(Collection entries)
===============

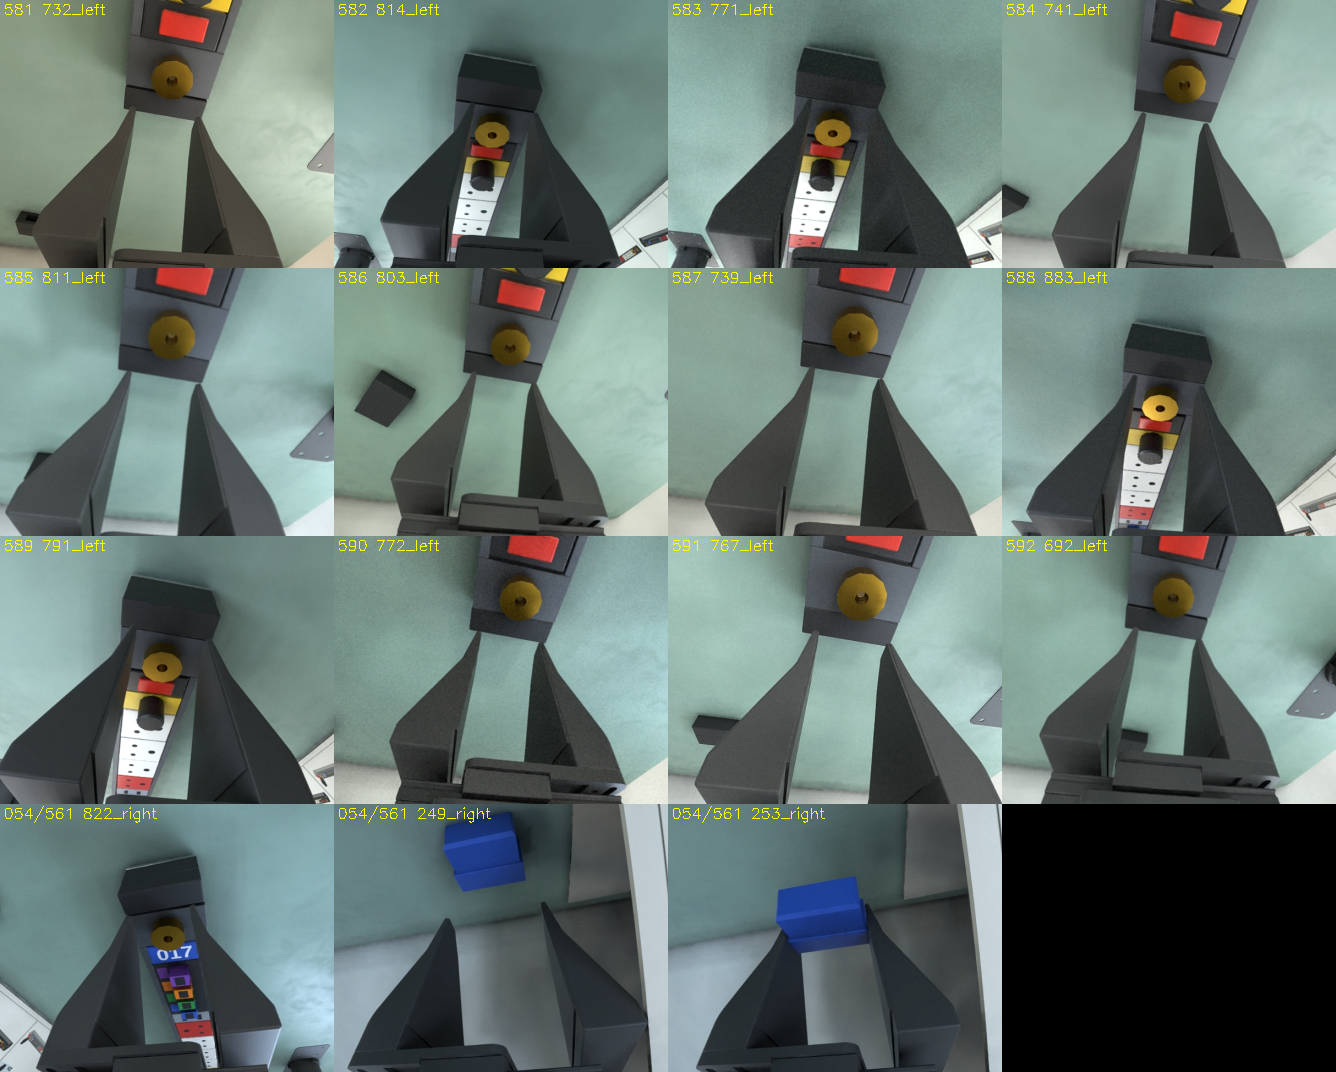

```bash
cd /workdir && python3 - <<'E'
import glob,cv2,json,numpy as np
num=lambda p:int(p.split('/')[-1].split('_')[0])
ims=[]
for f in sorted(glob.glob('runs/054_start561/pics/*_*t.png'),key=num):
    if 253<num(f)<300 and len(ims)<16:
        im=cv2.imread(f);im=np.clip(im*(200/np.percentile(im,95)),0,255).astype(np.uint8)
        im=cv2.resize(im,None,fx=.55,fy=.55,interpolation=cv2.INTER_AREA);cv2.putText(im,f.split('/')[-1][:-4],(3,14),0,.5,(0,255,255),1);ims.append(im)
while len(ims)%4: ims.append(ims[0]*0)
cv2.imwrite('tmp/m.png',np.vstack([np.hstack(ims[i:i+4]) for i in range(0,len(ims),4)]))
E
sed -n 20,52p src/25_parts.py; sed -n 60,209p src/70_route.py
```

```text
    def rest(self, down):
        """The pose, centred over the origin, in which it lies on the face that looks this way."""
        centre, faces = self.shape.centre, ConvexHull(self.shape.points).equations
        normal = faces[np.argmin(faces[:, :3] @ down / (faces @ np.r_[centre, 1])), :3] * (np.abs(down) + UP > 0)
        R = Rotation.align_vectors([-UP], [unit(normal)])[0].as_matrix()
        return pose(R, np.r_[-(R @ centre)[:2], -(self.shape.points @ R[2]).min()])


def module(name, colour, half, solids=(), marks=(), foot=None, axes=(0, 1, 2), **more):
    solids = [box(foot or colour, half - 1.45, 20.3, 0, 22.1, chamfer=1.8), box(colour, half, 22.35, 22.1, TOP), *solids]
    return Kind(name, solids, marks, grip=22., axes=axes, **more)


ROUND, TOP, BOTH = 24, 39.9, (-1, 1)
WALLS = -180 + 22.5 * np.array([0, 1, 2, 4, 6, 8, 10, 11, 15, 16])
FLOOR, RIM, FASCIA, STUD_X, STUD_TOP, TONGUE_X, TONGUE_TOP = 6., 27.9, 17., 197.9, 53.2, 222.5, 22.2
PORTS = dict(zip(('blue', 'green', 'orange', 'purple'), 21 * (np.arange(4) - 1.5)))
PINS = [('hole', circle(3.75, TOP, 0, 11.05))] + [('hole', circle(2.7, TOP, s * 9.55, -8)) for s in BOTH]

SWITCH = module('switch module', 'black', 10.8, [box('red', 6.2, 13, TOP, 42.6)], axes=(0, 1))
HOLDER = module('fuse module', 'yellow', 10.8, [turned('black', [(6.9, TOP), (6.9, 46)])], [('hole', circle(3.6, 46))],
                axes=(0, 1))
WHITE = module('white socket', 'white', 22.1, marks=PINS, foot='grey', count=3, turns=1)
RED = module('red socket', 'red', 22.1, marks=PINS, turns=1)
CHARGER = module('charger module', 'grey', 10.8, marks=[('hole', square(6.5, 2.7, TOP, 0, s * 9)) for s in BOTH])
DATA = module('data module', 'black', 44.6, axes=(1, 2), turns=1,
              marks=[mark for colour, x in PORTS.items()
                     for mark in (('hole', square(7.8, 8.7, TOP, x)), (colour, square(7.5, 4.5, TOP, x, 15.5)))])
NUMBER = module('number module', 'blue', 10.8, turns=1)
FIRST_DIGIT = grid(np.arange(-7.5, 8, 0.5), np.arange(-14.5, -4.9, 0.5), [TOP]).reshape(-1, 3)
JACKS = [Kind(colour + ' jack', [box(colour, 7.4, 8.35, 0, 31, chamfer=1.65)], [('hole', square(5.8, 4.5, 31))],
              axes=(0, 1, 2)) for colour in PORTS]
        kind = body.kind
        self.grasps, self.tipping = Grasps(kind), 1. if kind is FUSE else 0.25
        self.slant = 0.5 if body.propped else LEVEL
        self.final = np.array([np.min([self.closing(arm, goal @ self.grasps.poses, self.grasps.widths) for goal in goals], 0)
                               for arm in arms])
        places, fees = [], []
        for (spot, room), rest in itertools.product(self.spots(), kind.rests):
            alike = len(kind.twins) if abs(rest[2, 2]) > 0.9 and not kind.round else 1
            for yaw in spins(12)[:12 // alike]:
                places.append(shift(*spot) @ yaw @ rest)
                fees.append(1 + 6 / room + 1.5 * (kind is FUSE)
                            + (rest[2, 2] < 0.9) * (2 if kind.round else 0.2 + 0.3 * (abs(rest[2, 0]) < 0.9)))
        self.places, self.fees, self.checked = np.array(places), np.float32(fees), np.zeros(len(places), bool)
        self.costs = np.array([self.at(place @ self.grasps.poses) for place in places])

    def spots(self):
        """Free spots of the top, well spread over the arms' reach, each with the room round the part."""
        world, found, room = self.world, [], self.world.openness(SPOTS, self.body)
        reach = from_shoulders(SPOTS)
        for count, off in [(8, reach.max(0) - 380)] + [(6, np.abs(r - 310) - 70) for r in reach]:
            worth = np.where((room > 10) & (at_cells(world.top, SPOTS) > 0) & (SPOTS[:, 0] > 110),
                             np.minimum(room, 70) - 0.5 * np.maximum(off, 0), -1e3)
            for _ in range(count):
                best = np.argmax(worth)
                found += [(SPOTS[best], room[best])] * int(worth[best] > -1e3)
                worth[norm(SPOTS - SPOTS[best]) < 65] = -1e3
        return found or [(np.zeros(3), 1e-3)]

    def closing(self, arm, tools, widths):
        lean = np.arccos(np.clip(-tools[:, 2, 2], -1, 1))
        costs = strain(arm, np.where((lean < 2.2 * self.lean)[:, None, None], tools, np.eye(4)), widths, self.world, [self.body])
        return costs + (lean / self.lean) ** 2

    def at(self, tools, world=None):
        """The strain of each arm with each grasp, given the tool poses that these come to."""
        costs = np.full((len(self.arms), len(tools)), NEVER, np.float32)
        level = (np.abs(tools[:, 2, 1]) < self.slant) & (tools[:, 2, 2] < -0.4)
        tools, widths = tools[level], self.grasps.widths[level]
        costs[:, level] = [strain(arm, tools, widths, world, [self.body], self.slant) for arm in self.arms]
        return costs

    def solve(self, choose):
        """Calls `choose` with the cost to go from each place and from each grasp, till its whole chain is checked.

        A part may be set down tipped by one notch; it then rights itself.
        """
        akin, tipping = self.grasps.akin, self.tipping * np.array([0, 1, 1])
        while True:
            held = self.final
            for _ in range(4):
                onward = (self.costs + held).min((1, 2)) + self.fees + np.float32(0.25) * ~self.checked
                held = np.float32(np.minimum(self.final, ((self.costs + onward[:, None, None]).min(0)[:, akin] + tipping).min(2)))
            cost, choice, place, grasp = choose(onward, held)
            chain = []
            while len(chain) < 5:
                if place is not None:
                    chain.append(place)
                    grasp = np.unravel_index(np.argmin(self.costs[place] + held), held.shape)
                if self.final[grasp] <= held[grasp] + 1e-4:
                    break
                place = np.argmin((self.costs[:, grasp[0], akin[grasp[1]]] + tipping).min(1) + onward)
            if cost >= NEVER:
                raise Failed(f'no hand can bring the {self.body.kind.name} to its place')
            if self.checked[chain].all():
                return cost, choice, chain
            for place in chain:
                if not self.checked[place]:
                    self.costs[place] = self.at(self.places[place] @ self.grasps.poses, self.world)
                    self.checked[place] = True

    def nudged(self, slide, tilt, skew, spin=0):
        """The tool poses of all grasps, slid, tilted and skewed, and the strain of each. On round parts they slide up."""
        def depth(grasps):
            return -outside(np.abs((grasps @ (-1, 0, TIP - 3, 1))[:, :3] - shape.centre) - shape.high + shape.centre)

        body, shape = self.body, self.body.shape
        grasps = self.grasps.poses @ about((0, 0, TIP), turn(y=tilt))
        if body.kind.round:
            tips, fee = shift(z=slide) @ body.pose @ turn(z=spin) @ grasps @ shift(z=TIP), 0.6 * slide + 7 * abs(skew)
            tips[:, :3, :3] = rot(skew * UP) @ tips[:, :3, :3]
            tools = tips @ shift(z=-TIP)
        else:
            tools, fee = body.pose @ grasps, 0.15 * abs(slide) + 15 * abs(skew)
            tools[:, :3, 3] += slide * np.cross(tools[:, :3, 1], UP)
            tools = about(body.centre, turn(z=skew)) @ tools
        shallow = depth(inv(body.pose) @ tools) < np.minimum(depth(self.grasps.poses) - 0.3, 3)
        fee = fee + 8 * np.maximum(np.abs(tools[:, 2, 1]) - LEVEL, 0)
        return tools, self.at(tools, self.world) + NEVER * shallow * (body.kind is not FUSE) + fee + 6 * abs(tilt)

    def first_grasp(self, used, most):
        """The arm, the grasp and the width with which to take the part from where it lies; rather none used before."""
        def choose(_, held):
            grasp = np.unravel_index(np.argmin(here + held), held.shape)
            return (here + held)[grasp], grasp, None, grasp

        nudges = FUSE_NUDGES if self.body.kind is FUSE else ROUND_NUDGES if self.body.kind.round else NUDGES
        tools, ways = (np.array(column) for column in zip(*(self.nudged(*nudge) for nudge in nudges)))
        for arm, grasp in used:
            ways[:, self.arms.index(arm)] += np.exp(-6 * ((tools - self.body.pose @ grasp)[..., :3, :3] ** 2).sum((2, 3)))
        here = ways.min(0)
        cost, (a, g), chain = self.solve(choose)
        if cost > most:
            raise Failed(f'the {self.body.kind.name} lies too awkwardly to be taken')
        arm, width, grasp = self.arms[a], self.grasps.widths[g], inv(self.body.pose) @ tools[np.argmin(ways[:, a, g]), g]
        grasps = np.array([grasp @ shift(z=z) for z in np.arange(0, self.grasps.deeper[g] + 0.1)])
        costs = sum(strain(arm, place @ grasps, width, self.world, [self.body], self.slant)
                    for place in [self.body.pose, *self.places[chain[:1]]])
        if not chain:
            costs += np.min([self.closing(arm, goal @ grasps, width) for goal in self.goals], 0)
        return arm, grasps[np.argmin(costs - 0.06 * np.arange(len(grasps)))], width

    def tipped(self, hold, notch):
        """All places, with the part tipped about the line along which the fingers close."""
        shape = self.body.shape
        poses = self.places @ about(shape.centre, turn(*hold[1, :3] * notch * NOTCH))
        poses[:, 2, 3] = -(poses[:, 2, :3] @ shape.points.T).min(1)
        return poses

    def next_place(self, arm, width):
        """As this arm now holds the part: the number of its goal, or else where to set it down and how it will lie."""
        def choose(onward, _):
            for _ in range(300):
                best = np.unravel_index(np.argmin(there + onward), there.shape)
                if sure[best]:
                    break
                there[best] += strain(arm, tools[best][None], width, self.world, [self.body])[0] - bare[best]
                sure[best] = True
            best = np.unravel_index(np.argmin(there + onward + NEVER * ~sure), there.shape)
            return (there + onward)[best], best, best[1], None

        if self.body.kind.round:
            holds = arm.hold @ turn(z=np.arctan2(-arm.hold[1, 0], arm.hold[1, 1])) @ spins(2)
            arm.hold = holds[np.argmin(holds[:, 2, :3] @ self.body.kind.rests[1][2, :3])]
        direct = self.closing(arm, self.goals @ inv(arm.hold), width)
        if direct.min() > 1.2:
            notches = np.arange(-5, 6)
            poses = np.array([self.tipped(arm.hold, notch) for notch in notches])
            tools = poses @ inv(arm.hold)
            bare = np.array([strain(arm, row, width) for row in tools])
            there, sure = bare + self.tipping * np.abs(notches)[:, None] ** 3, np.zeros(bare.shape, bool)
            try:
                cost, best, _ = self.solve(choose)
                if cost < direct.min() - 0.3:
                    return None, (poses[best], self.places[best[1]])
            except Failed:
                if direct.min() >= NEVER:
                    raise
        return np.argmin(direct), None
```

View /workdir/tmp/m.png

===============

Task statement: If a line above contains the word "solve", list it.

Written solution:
    def solve(self, choose):
        cost, (a, g), chain = self.solve(choose)
                cost, best, _ = self.solve(choose)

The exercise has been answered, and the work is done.